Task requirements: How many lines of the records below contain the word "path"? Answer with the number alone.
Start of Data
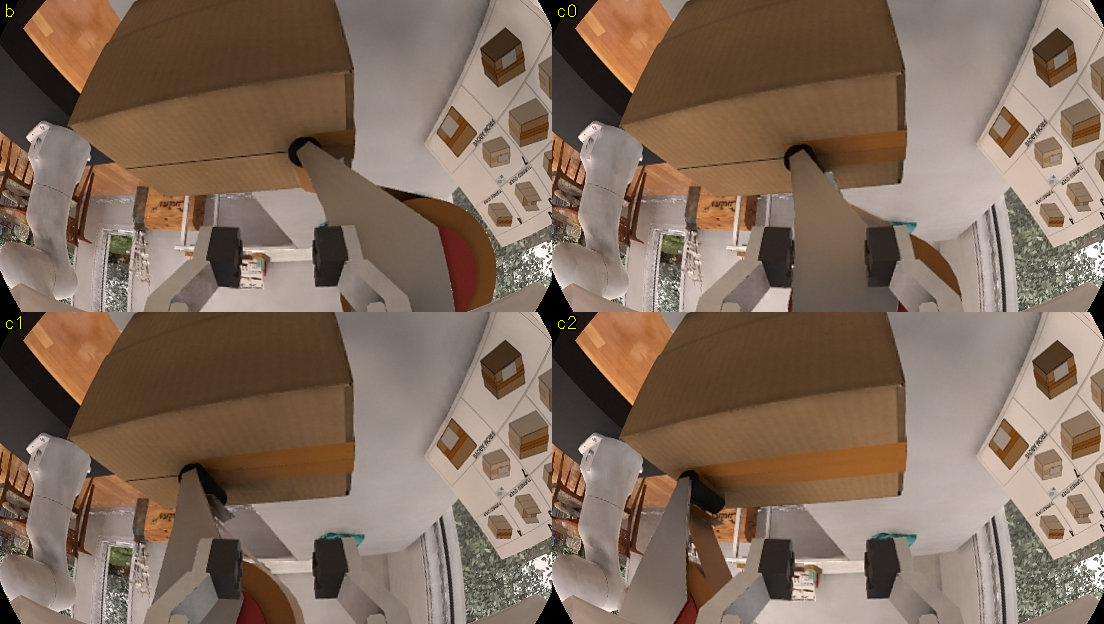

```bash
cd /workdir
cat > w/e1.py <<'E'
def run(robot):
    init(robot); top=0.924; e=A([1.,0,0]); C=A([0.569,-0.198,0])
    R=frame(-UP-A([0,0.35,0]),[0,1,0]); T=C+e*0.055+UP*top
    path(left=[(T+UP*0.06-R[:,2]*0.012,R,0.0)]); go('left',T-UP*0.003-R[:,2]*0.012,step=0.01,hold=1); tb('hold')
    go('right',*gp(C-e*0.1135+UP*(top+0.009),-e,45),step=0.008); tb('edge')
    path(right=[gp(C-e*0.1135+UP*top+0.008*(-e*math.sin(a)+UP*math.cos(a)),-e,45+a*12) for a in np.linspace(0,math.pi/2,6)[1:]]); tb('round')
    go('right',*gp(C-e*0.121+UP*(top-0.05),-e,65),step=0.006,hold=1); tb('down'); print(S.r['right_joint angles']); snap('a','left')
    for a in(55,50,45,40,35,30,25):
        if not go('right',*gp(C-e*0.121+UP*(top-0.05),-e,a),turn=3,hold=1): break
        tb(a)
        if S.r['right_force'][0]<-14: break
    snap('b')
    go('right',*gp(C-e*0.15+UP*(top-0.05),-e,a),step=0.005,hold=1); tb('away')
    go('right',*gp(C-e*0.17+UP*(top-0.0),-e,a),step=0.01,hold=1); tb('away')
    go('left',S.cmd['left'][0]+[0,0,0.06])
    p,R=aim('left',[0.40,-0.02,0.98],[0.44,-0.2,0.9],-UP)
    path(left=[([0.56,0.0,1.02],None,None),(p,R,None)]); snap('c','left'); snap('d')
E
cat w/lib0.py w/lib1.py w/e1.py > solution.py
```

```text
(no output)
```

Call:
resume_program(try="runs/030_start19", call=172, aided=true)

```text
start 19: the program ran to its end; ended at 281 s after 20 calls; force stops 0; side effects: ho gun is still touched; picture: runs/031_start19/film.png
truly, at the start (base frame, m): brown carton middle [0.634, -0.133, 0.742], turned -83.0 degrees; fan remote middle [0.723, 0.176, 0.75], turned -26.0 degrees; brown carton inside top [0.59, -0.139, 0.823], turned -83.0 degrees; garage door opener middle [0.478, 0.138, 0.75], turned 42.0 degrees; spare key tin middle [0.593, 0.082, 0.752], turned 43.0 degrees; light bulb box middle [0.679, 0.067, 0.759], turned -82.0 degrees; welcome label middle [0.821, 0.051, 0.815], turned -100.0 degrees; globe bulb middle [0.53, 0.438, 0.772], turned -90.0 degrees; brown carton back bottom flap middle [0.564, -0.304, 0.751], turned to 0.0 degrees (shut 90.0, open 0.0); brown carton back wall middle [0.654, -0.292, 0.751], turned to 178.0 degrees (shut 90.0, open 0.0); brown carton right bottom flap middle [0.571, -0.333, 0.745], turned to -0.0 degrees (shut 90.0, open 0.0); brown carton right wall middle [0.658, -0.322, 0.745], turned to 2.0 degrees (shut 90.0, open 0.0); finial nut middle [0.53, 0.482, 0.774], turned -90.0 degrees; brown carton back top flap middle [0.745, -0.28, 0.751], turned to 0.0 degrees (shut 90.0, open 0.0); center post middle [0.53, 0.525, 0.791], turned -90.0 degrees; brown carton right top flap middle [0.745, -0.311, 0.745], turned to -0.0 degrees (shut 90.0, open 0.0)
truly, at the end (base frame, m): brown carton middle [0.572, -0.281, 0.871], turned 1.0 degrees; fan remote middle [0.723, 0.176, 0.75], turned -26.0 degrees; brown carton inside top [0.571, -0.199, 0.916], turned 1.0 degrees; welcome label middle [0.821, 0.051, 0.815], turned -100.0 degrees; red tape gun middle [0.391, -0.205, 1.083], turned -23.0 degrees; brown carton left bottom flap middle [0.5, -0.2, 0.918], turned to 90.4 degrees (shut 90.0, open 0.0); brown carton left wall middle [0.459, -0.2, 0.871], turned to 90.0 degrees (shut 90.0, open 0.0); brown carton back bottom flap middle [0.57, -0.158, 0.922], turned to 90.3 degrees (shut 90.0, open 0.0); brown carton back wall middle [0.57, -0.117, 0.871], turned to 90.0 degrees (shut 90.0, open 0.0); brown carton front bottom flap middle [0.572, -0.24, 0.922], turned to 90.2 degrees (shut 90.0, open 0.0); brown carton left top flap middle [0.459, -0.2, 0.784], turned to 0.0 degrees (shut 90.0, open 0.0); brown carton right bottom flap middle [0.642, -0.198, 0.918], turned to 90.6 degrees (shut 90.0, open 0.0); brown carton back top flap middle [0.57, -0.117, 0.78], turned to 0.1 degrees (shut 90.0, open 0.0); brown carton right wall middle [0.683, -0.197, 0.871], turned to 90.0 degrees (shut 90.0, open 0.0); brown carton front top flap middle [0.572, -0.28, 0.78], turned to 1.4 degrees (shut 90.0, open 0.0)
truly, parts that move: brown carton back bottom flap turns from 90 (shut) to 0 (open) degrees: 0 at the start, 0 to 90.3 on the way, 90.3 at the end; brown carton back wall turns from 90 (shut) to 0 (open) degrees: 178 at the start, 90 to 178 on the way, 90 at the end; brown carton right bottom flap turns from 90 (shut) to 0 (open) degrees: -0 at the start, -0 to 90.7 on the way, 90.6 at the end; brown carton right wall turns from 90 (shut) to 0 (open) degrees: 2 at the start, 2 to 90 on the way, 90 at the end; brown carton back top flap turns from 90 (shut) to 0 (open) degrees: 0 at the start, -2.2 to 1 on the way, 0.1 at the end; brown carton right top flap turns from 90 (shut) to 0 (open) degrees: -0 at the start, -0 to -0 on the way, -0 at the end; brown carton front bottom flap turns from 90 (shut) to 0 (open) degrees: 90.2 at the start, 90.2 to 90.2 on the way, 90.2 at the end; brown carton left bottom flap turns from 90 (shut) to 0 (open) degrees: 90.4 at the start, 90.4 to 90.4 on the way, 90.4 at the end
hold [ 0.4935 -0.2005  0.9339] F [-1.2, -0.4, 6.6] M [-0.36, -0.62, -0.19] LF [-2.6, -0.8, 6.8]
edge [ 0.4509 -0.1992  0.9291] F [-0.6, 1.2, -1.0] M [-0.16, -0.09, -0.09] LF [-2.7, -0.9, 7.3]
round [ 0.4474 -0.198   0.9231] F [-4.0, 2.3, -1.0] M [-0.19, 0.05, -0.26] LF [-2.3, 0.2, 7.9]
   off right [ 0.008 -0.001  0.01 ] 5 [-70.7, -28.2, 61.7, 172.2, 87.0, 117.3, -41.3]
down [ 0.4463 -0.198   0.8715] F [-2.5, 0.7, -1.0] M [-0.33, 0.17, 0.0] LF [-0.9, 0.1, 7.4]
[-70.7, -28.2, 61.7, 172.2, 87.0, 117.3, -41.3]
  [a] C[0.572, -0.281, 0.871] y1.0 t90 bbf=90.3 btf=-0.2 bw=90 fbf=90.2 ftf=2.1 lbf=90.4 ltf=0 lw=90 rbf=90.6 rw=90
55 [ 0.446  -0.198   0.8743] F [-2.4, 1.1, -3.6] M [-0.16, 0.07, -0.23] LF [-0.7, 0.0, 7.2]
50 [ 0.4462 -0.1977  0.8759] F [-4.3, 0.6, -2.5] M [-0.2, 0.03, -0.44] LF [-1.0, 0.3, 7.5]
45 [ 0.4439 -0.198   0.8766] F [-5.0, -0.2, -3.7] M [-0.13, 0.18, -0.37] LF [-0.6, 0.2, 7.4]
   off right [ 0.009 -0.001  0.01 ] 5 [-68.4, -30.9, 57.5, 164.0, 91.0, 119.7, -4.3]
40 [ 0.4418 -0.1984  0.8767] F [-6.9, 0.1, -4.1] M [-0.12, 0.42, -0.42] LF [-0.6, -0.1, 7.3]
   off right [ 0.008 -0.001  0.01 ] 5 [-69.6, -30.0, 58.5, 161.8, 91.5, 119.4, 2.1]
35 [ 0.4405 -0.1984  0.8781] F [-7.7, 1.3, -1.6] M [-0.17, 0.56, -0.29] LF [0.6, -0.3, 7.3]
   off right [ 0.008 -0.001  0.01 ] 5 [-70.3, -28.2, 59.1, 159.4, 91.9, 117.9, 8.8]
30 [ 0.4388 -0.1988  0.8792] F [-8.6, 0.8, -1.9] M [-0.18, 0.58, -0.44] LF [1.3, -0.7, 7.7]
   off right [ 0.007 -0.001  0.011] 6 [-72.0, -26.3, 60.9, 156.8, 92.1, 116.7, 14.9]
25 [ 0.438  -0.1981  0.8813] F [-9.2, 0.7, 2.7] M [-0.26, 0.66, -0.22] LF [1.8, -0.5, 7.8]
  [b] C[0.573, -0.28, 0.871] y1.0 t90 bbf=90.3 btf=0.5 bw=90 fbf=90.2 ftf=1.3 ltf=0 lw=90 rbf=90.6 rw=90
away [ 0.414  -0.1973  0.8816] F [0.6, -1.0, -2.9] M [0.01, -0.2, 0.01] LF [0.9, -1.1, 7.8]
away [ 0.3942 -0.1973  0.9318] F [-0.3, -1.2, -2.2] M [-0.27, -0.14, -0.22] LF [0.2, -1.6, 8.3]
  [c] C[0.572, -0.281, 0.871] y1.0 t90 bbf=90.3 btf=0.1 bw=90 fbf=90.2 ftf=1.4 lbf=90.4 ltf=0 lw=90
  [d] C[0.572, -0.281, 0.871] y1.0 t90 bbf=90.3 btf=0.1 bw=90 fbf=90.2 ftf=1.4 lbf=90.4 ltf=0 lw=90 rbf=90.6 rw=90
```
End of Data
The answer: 3